There will accordingly be pressure on colleges and graduates schools to relax grading standards, give credit for group work, allow students to repeat courses, mandate contextualised assessment policies, hold instructors responsible for the performance of students. Faculty who talk about the decline in standards or disparities in achievement will be disciplined and ostracised.

The significant thing about standardised tests is that they correlate quite highly with general intelligence or cognitive ability and also with each other. They played a significant role in the growth of American higher education and research in the twentieth century and the transformation of the Ivy league from a place for producing literate and well behaved young gentlemen into intellectual powerhouses that contributed to the economic and scientific dominance of the US in the second half of the twentieth century.

They are also a good predictor of academic performance although perhaps not quite as good by themselves as high school grades which are influenced by conscientiousness and social conformity

It now seems likely that there will be increasing pressure to get rid of standardised tests altogether. In California there is a court case in process to make it illegal to used tests for university admissions and Carol Christ, Chancellor of the University of California (UC) Berkeley, has declared in favour of abolition.

Getting rid of tests will mean getting rid of an objective measure of students' intelligence and academic ability. Grades are, as noted above, a slightly better predictor overall of academic performance but there are contexts where tests can add vital information to the admission process. Grade inflation throughout US high schools is creating a large number of students with perfect or near perfect grades but with huge differences in cognitive skills. Without tests there will be no way of distinguishing the truly capable from the diligently mediocre or the aggressively conformist.

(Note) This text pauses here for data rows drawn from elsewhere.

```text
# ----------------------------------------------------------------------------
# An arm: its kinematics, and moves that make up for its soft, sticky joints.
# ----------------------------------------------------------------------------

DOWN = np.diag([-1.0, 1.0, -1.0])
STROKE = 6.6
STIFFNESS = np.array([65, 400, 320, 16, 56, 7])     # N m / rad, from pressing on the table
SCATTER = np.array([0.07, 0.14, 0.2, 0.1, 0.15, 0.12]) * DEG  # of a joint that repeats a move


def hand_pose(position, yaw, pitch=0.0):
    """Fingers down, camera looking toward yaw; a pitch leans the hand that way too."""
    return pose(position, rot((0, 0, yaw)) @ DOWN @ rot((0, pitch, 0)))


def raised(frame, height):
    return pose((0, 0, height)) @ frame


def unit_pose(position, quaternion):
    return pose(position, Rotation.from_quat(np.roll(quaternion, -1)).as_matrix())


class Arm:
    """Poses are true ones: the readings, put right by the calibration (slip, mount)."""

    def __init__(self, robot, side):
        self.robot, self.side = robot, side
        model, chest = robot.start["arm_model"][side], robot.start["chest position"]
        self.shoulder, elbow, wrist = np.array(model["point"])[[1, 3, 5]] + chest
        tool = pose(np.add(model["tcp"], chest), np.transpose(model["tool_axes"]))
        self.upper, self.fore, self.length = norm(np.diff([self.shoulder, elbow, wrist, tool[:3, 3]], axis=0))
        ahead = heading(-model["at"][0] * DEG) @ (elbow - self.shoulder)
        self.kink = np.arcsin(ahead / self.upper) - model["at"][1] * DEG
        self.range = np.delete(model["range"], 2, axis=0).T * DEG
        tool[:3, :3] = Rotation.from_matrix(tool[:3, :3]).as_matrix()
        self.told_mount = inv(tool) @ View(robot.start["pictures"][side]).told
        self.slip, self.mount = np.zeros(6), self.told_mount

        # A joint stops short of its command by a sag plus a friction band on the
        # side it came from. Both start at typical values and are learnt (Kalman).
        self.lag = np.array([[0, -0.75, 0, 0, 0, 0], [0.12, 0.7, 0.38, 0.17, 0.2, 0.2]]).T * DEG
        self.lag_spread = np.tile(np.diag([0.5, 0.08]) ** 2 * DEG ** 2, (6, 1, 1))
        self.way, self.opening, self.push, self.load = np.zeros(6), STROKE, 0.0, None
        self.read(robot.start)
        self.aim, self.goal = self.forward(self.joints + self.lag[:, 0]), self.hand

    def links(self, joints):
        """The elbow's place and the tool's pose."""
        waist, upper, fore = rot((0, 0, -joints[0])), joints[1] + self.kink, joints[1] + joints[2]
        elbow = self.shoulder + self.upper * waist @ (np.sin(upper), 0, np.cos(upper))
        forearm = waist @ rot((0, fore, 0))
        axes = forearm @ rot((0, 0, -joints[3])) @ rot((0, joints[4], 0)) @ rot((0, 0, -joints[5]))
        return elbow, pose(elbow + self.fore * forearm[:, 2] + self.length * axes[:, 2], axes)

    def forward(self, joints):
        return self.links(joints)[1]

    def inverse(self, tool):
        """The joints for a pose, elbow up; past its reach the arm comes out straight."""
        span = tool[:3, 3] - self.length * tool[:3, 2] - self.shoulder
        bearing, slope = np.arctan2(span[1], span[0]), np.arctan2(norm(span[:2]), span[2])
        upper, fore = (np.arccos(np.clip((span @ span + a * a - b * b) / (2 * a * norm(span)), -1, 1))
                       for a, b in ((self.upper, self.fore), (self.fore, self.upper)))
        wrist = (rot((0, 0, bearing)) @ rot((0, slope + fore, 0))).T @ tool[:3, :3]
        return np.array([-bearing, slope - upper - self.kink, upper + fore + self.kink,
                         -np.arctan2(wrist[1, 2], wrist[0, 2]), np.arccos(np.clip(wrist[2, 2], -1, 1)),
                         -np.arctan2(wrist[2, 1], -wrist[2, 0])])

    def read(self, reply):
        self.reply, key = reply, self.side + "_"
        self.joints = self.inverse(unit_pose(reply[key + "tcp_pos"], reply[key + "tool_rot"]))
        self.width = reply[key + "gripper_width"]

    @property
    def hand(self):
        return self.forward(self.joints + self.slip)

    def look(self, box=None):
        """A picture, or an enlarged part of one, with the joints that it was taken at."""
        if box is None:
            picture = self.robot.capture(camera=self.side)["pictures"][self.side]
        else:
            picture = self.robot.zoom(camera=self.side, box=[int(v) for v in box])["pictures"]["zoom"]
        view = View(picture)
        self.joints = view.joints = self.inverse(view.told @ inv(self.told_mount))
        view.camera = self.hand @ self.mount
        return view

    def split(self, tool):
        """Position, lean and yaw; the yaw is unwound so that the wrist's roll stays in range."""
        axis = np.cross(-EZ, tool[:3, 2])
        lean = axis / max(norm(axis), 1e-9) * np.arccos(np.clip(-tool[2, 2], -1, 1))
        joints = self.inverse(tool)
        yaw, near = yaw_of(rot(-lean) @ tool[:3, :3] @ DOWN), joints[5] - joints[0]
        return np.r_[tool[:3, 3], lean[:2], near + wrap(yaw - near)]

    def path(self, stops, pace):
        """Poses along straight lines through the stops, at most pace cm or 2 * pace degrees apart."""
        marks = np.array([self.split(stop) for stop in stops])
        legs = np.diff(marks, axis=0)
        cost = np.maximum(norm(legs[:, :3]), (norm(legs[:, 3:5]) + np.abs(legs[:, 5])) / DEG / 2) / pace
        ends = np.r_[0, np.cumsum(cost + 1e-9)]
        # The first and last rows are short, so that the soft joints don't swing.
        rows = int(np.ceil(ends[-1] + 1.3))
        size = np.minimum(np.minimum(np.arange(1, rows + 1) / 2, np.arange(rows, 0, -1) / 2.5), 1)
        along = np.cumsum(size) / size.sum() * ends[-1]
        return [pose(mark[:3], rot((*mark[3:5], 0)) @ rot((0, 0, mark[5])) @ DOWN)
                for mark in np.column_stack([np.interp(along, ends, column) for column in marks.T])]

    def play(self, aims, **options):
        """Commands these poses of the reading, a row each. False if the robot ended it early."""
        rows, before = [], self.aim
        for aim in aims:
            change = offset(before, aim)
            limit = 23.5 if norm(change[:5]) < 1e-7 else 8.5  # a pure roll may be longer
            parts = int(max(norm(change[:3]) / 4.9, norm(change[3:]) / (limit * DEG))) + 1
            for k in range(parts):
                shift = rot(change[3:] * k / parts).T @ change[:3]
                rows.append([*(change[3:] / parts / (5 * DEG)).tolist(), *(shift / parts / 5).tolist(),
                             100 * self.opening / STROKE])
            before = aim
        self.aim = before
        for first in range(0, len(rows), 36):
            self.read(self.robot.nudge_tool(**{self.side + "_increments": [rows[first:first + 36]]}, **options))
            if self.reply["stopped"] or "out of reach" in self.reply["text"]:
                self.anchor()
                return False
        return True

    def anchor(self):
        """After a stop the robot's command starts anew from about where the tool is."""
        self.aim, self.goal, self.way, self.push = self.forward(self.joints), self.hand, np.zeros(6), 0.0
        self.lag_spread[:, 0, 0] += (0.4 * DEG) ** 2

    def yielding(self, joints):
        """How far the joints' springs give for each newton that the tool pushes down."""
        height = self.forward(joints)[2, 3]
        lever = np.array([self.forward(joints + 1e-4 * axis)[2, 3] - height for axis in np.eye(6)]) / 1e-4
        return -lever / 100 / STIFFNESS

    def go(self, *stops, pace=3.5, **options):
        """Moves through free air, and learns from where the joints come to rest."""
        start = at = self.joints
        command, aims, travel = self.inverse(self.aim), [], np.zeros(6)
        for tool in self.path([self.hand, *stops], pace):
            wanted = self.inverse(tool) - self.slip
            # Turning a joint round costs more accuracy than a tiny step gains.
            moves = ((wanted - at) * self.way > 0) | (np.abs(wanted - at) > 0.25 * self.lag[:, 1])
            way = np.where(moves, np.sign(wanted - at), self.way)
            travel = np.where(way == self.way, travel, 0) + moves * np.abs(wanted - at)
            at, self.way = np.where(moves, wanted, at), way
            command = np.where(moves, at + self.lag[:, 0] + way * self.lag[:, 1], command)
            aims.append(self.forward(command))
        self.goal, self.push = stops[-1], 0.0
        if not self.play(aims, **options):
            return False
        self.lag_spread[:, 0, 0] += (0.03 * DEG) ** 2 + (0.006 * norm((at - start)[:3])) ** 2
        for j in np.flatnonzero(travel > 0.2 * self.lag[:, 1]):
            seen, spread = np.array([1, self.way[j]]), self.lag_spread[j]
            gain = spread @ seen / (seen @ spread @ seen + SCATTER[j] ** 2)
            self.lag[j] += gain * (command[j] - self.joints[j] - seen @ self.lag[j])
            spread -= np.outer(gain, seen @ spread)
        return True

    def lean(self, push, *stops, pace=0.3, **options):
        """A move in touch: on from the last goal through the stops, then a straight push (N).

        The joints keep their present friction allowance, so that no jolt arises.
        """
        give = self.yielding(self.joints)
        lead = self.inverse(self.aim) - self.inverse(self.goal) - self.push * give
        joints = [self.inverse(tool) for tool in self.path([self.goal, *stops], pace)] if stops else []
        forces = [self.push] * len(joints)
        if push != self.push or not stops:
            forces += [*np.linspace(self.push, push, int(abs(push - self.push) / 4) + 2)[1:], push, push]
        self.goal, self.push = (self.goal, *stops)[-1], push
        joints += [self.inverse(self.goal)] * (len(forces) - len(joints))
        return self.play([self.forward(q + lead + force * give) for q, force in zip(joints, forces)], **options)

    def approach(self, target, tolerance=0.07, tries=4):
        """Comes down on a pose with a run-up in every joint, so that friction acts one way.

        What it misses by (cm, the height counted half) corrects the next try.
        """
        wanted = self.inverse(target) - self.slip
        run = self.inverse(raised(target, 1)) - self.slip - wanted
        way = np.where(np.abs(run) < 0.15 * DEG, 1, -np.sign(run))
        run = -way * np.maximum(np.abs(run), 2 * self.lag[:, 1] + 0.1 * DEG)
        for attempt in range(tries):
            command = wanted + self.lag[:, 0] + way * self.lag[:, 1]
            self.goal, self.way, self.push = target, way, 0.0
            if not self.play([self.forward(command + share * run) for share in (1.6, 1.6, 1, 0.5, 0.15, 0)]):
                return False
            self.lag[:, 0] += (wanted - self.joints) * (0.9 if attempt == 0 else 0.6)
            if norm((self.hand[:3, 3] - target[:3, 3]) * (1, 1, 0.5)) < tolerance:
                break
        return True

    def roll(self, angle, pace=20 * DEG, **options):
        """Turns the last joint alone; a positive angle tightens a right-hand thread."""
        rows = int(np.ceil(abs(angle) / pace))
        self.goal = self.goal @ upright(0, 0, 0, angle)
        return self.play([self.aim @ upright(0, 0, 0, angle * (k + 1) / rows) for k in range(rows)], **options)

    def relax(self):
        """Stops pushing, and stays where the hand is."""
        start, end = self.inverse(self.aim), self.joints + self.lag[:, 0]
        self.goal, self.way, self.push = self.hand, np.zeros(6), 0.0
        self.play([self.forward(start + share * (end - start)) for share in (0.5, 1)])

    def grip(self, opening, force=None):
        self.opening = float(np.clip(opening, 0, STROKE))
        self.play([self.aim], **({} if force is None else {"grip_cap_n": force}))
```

If  UC does stop using the SAT or ACT for admissions it is unlikely that it will institute a policy of open admissions, at least not yet. It is more probable they it will shift the criteria for selection to high school grades, teachers' recommendations, group membership, and unsupervised personal essays. The consequences of selection though inflatable high school grades and other subjective measures will almost certainly be a significant decline in the average cognitive skills of students at currently selective universities.

American universities will probably become more representative of the ethnic, gender and racial structure of America or the world, more conscientious, more extroverted, more socially aware. Perhaps this will be compensation for the decline in cognitive ability.

It is unlikely that the levelling process will end there. In the years to come there will very probably be demands that universities stop using high school grades or admission essays or anything else that shows a social or racial gap. Studies will be cited showing that wealthy white parents help their children with homework or drive them to volunteering activities or pay for sports equipment or get professional advice about their diversity essays. 

Ultimately there will be a situation where American universities  see a noticeable decline in the academic and cognitive ability of students and graduates in comparison with China and the Chinese diaspora, Japan, Korea, Russia and Eastern Europe and maybe India. Almost certainly this will be attributed by educational experts to the stinginess of federal and state authorities.

Perhaps there will come another Sputnik moment when America  realises that it has fallen behind its competitors. If so it will probably be too late.